Violencia policial en Francia coloca al gobierno bajo presión

París, 28 nov (Prensa Latina) El uso desmedido de la fuerza por policías contra personas inocentes genera rechazo en la sociedad francesa y pone contra las cuerdas al gobierno, en momentos en los que intenta impulsar una polémica ley de Seguridad Global.
A principios de la semana, agentes evacuaron en esta capital con episodios de violencia un campamento montado por cientos de inmigrantes en la Plaza de la República para protestar por sus condiciones de vida, en medio de la pandemia de la Covid-19 y la cercanía del invierno.

Las imágenes cayeron como un balde de agua fría en los promotores de la ley de Seguridad Global y su polémico artículo 24, el cual prohíbe la divulgación del rostro de policías y gendarmes en plena acción, bajo el argumento de proteger su integridad física y psíquica.

Defensores de la libertad de prensa y los derechos humanos ilustraron con estos hechos la necesidad de que no se obstaculice, además de la labor periodística, la documentación de casos de violencia cometida por autoridades.

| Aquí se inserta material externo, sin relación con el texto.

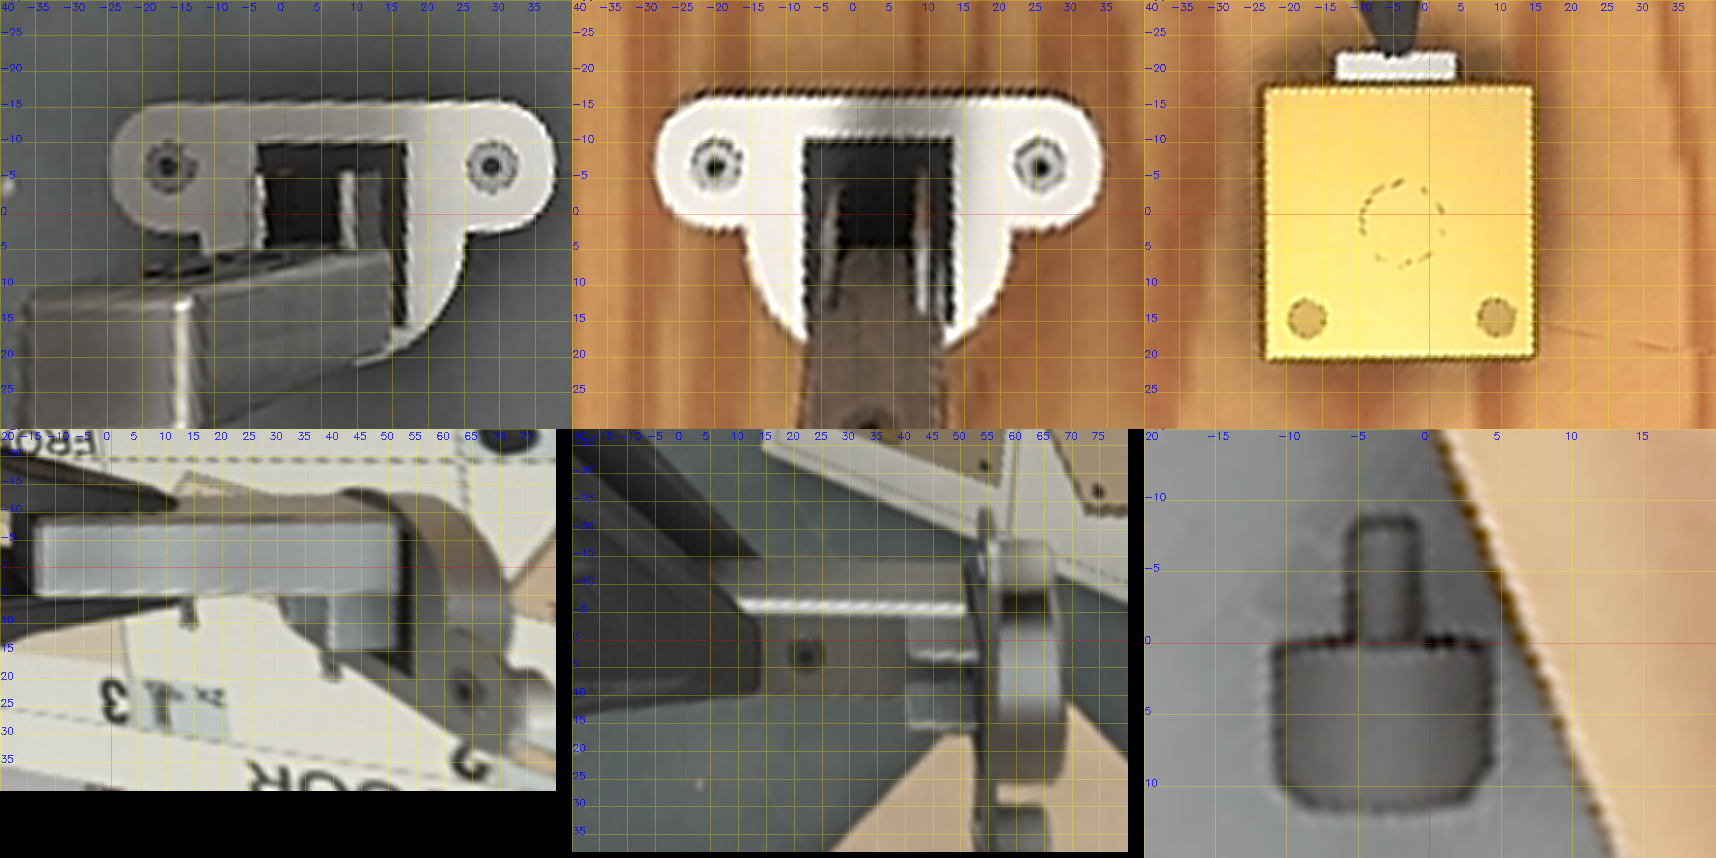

En medio de las críticas, funcionarios reaccionaron ante lo ocurrido, y mientras el ministro del Interior, Gérald Darmanin, tildaba de inaceptables algunas de las acciones y exigía explicaciones, las titulares de Ciudadanía, Marlene Schiappa, y Vivienda, Emmanuelle Wargon, recordaban que los inmigrantes son personas que deben tratarse con humanidad y fraternidad.

El jueves, el portal Loopsider publicó un video que rápidamente circuló por toda Francia, en el cual varios policías fueron captados en plena golpiza al productor musical de raza negra Michel Zecler.

La violenta intervención en un estudio del distrito XVII parisino desató nuevas denuncias y reclamos al ejecutivo de retirar el artículo 24.

‘Prueba terrible del carácter vital del derecho a filmar la acción policial. Estas imágenes no muestran a una policía republicana y sí a una milicia bárbara fuera de control’, escribió en su cuenta en Twitter el líder de Las Francia Insumisa y candidato presidencial, Jean-Luc Mélenchon.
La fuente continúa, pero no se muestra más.